Maria Corbi
Una collezione di moda senza uno stilista è un po’ come una squadra di calcio senza allenatore, un set di Cinema senza regista, un coro senza direttore. E anche se i giocatori sono bravissimi c’è il rischio che manchi la magia che regala un fuoriclasse. E da Gucci la mancanza di un designer, dopo la cacciata fulminea di Sabato De Sarno il 6 febbraio scorso, si fa sentire nonostante sia abbastanza logico pensare che la collezione che abbiamo visto ieri al Superstudio Max di Milano sia stata disegnata in gran parte da lui.
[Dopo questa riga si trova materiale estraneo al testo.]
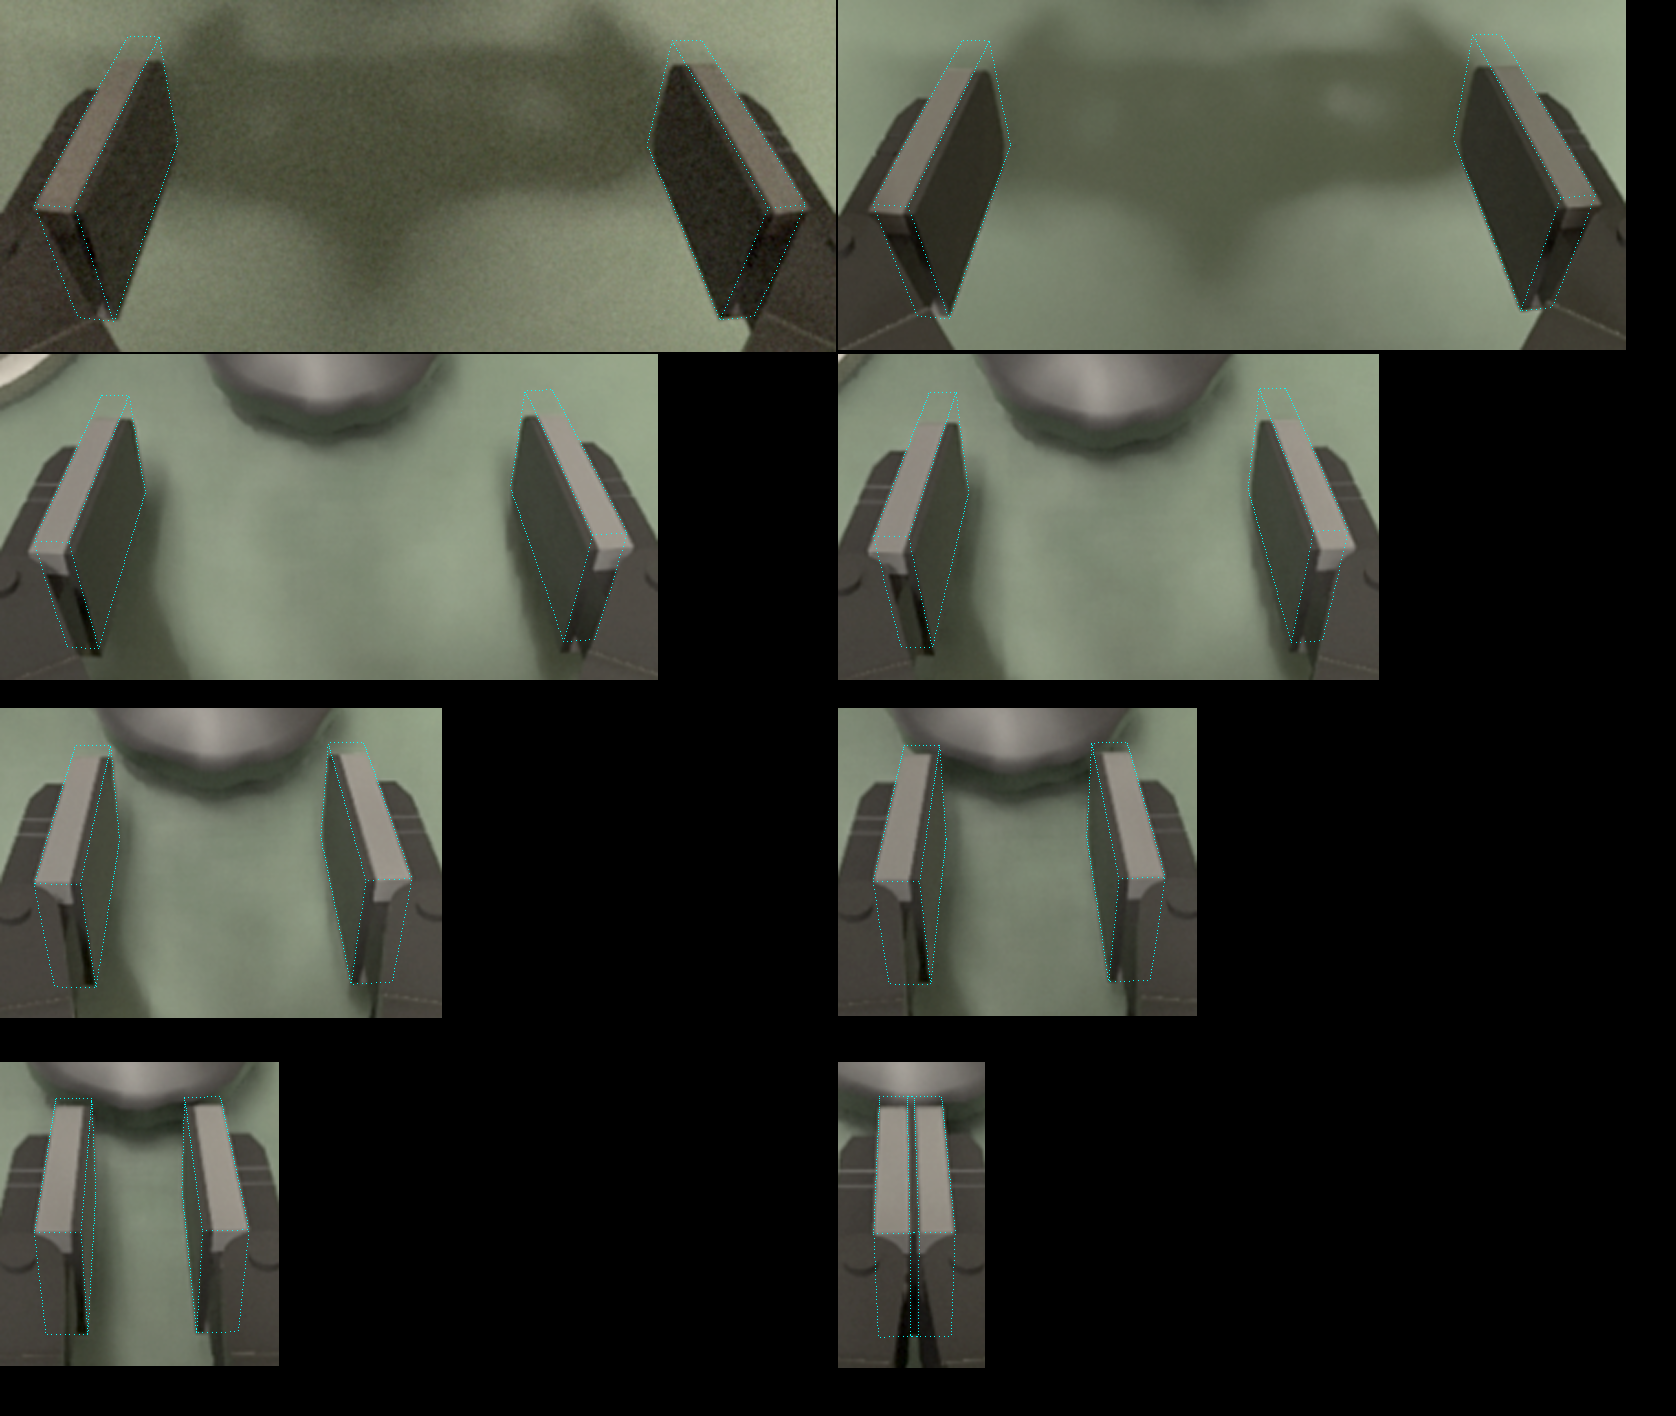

Il titolo è «Continuum», in omaggio alla storia della maison e sembra un rito di passaggio, perché “the show must go on” anche se il meteo della Moda ci indica che sia in atto una tempesta perfetta che sta scuotendo non solo Gucci, ma quasi tutti i grandi brand. Vuoi la crisi geopolitica, la Cina che non è più big spender, i prezzi cresciuti in maniera esponenziale perdendo qualsiasi rapporto con la qualità e anche con il fascino di una griffe, il fatto è che oggi per tornare ai fatturati di un tempo occorre seguire, o almeno tentare, la filosofia gattopardesca: “Se vogliamo che tutto rimanga com’è, bisogna che tutto cambi”. Nell’attesa abbiamo visto, da Gucci, abiti con la cifra del rigore sartoriale sia per lei che per lui. Con un’ispirazione che parte dalla fine degli anni ‘60 – gli albori del ready-to-wear Gucci – e percorre i decenni successivi. Un “continuo”, appunto, sul filo della memoria di una maison che ha vissuto sia il minimalismo degli anni ’90 sia il massimalismo dell’era di Alessandro Michele. Ad amalgamare il tutto i codici della casa, come il Morsetto, forse il più riconoscibile di tutti i motivi Gucci, che compie settant’anni (nel 1955 venne applicato alla della borsa Horsebit). Da maxi a mini, si moltiplica non solo sulla pelletteria e diventa un elemento pop nella gioielleria, o su una catena/cinta che adorna un abito dalla scollatura profonda.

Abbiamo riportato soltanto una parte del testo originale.